Роман Луве де Кувре, который недавно появился и был тогда в большой моде, стал для Ревельона отправной точкой шутливого сравнения.
— Руссо в своей «Исповеди» поведал о себе всю правду, — сказал Ретиф, явно смущенный тем уколом, что нанес ему торговец обоями. — Почему бы мне не подражать ему, если и не талантом, то хотя бы мужеством?
Четыре слова «если и не талантом» были произнесены с такой интонацией, что сама музыка, эта великая лгунья, претендующая на выражение всех чувств, не смогла бы передать ее.
— Хорошо, — сказал Ревельон, — если у вас, в самом деле, сто таких детей, как Инженю, то это милое семейство, и я предлагаю вам марать как можно больше бумаги, чтобы их прокормить.

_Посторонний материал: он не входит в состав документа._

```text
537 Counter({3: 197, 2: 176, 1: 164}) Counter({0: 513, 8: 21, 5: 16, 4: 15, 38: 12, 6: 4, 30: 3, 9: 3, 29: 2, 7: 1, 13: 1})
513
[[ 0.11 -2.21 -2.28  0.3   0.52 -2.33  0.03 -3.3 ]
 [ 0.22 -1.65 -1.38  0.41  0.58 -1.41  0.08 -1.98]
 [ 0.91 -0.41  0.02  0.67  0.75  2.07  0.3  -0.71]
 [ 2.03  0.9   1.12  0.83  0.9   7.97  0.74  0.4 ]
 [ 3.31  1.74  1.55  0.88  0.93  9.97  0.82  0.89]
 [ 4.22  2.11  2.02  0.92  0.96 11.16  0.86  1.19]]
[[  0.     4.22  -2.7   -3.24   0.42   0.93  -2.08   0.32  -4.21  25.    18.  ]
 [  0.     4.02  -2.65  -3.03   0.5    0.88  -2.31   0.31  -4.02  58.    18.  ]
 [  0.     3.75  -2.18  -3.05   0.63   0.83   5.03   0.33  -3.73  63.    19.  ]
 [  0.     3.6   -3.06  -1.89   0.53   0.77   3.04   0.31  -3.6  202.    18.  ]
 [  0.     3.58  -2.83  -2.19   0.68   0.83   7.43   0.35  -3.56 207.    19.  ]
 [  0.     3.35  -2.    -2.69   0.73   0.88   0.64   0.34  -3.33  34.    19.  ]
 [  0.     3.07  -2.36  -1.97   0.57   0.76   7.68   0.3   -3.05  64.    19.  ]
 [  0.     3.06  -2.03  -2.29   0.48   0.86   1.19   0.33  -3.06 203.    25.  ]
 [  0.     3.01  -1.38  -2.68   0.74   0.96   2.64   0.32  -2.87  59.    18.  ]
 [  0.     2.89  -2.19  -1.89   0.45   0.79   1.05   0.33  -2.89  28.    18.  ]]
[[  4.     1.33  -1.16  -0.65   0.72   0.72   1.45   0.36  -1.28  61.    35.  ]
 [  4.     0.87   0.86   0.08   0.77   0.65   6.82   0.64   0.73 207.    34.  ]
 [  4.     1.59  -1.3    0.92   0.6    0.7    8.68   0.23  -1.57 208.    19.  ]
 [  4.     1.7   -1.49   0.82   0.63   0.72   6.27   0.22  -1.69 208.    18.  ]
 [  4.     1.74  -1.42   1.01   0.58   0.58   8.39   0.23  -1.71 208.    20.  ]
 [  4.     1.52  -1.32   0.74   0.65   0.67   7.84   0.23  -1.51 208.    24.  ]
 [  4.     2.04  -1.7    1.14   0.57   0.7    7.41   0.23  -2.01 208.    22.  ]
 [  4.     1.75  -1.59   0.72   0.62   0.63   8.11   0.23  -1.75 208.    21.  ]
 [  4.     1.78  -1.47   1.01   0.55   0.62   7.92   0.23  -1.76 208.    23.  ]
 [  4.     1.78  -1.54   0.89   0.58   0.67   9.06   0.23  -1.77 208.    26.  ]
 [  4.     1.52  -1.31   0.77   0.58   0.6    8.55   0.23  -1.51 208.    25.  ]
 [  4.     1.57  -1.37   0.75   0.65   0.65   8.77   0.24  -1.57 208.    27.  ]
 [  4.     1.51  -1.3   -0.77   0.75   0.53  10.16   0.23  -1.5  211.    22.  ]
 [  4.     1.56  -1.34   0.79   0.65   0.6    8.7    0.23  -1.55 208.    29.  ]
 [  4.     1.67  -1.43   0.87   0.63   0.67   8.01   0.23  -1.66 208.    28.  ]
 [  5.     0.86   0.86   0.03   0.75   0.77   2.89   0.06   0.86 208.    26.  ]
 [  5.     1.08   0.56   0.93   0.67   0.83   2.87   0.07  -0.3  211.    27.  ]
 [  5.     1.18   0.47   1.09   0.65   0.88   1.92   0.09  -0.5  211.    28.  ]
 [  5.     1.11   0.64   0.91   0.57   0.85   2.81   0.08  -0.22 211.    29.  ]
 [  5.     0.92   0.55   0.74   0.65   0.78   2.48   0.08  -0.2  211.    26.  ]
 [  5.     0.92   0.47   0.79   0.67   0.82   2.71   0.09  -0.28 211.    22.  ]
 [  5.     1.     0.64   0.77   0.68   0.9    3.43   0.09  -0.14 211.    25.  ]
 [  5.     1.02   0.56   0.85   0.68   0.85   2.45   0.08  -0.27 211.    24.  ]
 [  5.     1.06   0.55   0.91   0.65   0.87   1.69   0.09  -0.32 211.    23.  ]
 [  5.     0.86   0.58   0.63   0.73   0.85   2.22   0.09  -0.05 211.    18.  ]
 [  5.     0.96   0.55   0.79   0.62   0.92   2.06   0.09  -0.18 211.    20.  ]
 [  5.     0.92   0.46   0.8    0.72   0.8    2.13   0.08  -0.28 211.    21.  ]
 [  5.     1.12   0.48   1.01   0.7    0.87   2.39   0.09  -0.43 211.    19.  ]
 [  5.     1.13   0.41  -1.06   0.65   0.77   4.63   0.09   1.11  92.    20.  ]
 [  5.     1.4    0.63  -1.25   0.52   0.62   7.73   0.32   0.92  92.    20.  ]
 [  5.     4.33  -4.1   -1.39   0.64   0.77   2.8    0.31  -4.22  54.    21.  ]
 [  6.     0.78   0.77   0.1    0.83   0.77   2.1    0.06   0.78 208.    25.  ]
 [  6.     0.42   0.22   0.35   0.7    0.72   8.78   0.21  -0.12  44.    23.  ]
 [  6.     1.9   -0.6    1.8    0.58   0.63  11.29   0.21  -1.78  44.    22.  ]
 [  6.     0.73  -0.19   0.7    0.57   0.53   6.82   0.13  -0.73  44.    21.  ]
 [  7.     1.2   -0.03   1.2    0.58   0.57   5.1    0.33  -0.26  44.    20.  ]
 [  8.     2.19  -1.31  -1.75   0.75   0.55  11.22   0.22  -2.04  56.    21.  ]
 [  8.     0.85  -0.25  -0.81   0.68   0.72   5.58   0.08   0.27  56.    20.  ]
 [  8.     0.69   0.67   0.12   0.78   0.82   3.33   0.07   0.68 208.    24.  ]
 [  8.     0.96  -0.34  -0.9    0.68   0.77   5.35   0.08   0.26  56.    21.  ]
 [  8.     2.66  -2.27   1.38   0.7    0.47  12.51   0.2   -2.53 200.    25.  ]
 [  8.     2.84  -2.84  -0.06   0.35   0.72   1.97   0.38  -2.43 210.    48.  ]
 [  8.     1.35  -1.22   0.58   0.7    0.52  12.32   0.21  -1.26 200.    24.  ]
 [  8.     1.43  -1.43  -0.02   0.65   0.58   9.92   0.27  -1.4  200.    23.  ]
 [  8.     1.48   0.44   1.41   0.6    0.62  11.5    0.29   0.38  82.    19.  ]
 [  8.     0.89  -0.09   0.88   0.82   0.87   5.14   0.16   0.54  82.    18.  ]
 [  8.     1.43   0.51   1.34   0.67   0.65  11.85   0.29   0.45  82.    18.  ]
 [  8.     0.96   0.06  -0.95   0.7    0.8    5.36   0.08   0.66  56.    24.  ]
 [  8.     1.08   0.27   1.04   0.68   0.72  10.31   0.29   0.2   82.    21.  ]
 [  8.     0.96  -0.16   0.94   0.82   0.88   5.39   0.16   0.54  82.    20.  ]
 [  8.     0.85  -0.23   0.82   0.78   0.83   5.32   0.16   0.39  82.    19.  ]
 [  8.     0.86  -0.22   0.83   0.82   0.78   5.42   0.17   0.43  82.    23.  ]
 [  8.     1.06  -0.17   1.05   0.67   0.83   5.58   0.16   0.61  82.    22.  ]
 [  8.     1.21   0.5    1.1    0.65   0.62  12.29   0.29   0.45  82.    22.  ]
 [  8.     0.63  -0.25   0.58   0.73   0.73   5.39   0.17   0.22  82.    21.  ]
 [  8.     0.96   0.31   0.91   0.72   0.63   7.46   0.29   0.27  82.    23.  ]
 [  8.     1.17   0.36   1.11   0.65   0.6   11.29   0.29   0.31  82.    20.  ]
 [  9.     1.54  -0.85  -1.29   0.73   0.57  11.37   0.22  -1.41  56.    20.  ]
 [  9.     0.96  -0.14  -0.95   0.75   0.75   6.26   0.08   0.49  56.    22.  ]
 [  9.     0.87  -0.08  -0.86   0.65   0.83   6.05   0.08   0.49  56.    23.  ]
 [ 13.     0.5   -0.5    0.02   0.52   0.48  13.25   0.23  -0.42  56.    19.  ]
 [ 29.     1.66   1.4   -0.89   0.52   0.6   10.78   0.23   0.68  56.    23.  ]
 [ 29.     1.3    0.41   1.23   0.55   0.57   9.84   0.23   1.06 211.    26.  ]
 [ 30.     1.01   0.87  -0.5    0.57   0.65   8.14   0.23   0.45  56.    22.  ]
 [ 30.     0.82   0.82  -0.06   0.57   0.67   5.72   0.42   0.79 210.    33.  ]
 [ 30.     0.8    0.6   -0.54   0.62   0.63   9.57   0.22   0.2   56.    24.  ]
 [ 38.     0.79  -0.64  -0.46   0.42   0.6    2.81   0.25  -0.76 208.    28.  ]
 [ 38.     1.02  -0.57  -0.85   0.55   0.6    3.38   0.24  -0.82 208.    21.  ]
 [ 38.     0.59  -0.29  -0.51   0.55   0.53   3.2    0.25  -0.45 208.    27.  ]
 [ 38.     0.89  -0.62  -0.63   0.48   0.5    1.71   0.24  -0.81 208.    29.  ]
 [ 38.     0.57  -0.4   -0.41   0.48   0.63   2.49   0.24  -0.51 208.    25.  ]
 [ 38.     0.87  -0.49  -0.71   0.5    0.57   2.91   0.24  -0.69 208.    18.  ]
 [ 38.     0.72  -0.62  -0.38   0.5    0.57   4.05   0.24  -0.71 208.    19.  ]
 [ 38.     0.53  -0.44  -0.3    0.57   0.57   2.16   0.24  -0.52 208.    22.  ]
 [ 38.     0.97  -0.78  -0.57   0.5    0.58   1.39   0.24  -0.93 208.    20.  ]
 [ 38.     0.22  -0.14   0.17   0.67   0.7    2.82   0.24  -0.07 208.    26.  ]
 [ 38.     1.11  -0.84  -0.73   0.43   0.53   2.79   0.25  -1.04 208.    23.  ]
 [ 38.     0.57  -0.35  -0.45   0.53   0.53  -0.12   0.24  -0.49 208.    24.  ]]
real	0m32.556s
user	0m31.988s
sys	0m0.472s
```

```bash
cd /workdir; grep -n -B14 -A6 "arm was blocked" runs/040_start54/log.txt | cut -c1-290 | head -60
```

Ревельон несколько следовал тому предрассудку — кстати, он еще довольно распространен в газетах наших дней, предпочитающих г-на Леклера г-ну Эжену Сю, — будто чистая бумага ценнее бумаги исписанной.
Этот вопрос решать не нам, несмотря на наше глубокое восхищение листами чистой бумаги.
— В конце концов, поскольку нельзя вечно рожать детей, — заметил Ревельон, — и, кстати, между нами говоря, вы уже не в том возрасте, чтобы пренебрегать другими занятиями, что вы сейчас поделываете, мой дорогой «Ночной наблюдатель»?
Под этим названием Ретиф тогда публиковал некое подобие дневника, дополняющего «Картины Парижа» Мерсье; два друга поделили между собой часовой циферблат: Мерсье выбрал себе день, а Ретиф де ла Бретон — ночь.
— Что поделываю? — переспросил Ретиф, откинувшись на спинку стула.
— Да.
— Составляю план книги, способной просто-напросто взбудоражить Париж.
— Ха-ха! — громко рассмеялся Ревельон. — Взбудоражить Париж?! Это дело нелегкое!
— А вот и нет, мой дорогой друг, — возразил Ретиф де ла Бретон с тем провидческим даром, что присущ только поэтам, — может быть, это легче, нежели вы думаете…
— Но как быть с солдатами французской гвардии? С городской стражей? С немецкими полками? С гвардейцами короля? С господином де Бироном и господином де Безанвалем? Послушайте, мой дорогой Ретиф, послушайте меня: не будоражьте Париж.
То ли из осторожности, то ли из презрения автор «Порнографа» ничего не ответил на этот призыв, но, давая ответ на ранее заданный Ревельоном вопрос, продолжал:
— Только что вы спрашивали меня, почему мы во Франции с каждым днем утрачиваем наш патриотизм?